A combination of size distribution spectra measured by two particle sizers, air mass back trajectory as measured by the HYSPLIT model, and sulphate concentrations was used to classify air masses arriving in downtown Toronto into fresh, semi-aged, and aged categories. The average MAC values of the ambient samples observed were 9.3 ± 1.8, 9.9 ± 2.0, and 9.3 ± 2.2 m2/g, for the fresh, semi-aged, and aged categories, respectively. The differences between these MAC values was not statistically significant, likely due to coating of BC by organic and inorganic components within vehicle plumes creating a coating on fresh BC particles that imparted an absorption amplification similar to that seen in aged particles.

The removal of coating using a thermodenuder resulted in differences in average MAC, reducing the average MAC of the fresh particles from 9.3 ± 1.8 m2/g to 7.7 ± 2.2 m2/g and that for the semi-aged particles from 9.9 ± 2.0 m2/g to 6.9 ± 2.2 m2/g. There was no such statistically significant change among aged samples, an observation that can be attributed to the larger, heavily coated BC containing particles associated with this age category. Measurements confirmed that these aged particles did lose coating as a result of the heating process, but the coating loss was not sufficient to produce a detectable change in MAC. For these larger particles, the initial coating thickness was so great that it had surpassed the point where MAC was strongly dependent on coating thickness. These observations and explanations were shown to be largely consistent with the theoretical model put forward by CitationBond et al. (2006b).

The close agreement between the results and theoretical predictions demonstrated that the methods used are well suited for further experimental exploration of absorption amplification by particle coating.

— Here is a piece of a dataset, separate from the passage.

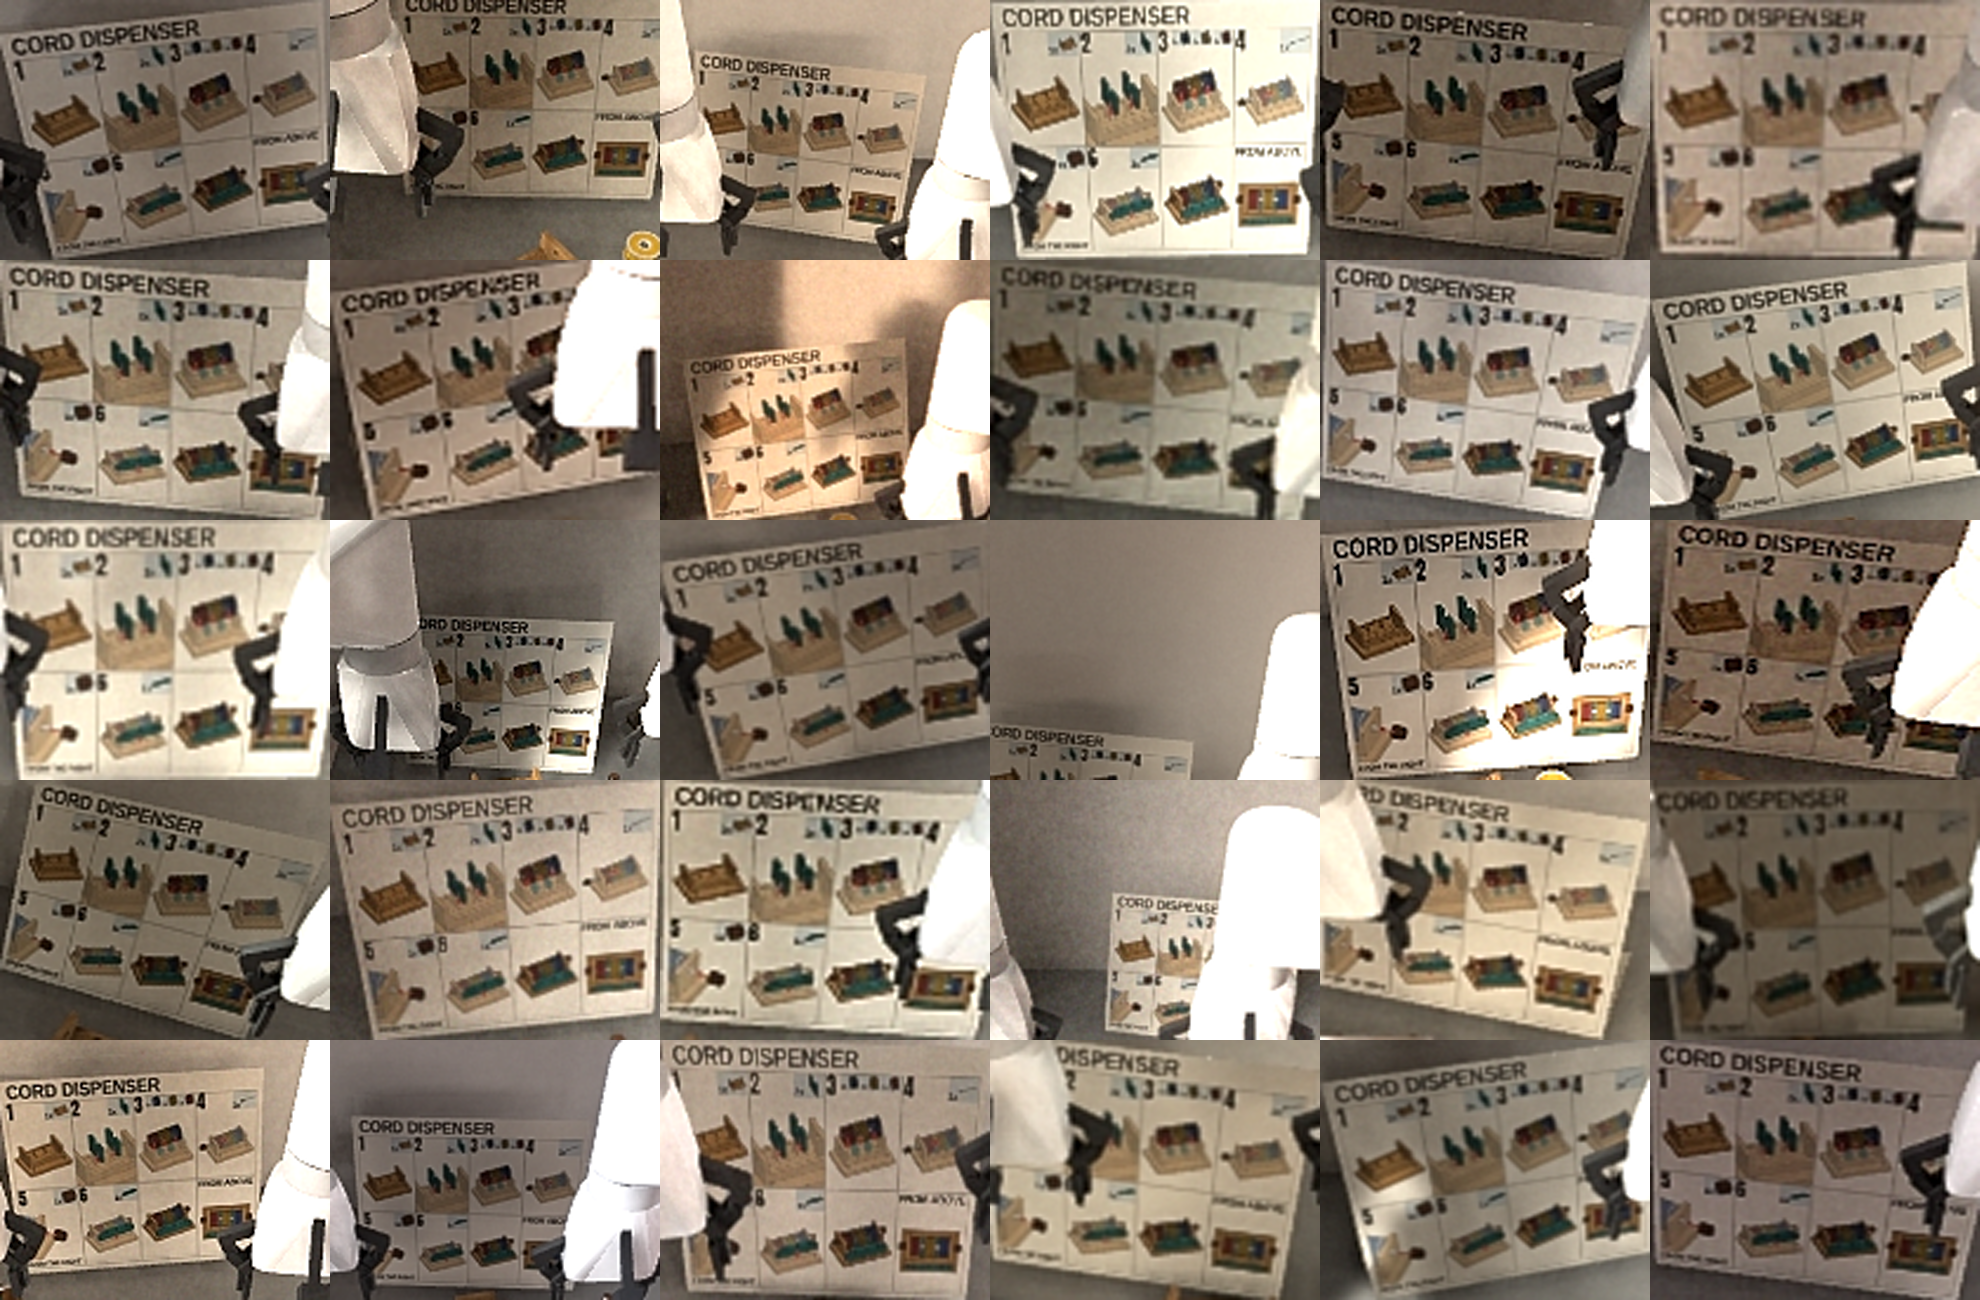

The low OC/EC concentrations during the study period were likely major factors in the observation of changes in MAC. Were there more coating material available, all of the BC cores in the samples, not just those in the fresh and semi-aged categories, may have been coated so heavily that they would have been in the regions where absorption amplification becomes largely independent of coating thickness. If this is the case, then in most urban situations, absorption amplification can be assumed nearly always be the maximum for the calibration of instruments.

Acknowledgments

Operational funding for this study was provided by Environment Canada and the Canadian Foundation for Climate and Atmospheric Sciences. Canada Foundation for Innovation, Ontario Innovation Trust and the Ministry of Economic Development and Trade and Environment Canada provided the funding for the instrumentation, as part of the support to create the Southern Ontario Centre for Atmospheric Aerosol Research (SOCAAR).

Notes

1 Terms such as “core” and “coating” may carry connotations of concentricity, implying that BC is spherical and at the center of a larger spherical particle. However, it is not the case that BC cores are spherical, nor is it true that their coatings are always spherical. It is also rare for the BC core to be exactly at the centre of a particle. The terms are merely used for convenience and should not be taken to imply concentricity.

2. Throughout this work, “average” refers to the mean of a set of values. Error terms are standard deviations of those values.

3. Despite its slightly different connotations (explained by CitationBond 2006a), “Elemental Carbon” is often used synonymously with BC, and, for the purposes of this study, EC and BC are similar enough to be treated as the same substance.